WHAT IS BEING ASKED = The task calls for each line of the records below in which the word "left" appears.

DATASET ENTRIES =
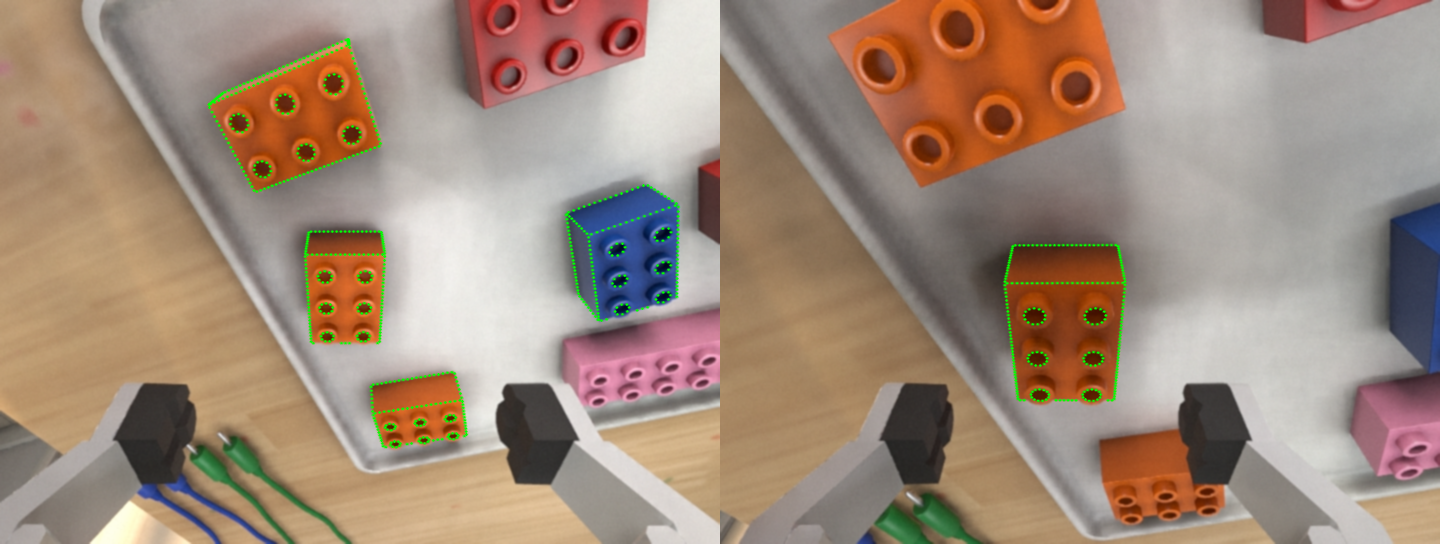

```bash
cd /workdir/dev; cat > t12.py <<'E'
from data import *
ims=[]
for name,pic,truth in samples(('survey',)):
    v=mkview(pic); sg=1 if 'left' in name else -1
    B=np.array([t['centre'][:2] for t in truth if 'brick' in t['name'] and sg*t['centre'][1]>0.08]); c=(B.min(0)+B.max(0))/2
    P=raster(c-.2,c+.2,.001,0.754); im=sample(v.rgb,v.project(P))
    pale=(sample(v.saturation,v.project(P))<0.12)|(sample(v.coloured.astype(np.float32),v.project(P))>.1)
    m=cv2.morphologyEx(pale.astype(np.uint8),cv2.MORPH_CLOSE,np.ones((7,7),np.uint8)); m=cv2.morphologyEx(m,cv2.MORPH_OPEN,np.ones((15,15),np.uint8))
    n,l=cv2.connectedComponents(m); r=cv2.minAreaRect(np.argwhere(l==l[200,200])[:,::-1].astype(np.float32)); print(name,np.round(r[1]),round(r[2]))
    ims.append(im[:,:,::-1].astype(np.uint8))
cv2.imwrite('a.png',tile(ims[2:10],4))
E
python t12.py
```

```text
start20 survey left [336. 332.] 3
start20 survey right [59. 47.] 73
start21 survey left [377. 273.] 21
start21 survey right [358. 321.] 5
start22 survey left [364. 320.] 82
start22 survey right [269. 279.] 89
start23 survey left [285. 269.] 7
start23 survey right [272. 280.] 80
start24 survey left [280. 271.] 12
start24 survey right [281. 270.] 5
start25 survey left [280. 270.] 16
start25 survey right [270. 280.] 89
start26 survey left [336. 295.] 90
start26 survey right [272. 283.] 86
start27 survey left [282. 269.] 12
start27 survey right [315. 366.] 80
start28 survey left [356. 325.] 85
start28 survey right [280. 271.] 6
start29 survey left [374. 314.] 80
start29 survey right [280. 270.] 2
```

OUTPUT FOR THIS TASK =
    v=mkview(pic); sg=1 if 'left' in name else -1
start20 survey left [336. 332.] 3
start21 survey left [377. 273.] 21
start22 survey left [364. 320.] 82
start23 survey left [285. 269.] 7
start24 survey left [280. 271.] 12
start25 survey left [280. 270.] 16
start26 survey left [336. 295.] 90
start27 survey left [282. 269.] 12
start28 survey left [356. 325.] 85
start29 survey left [374. 314.] 80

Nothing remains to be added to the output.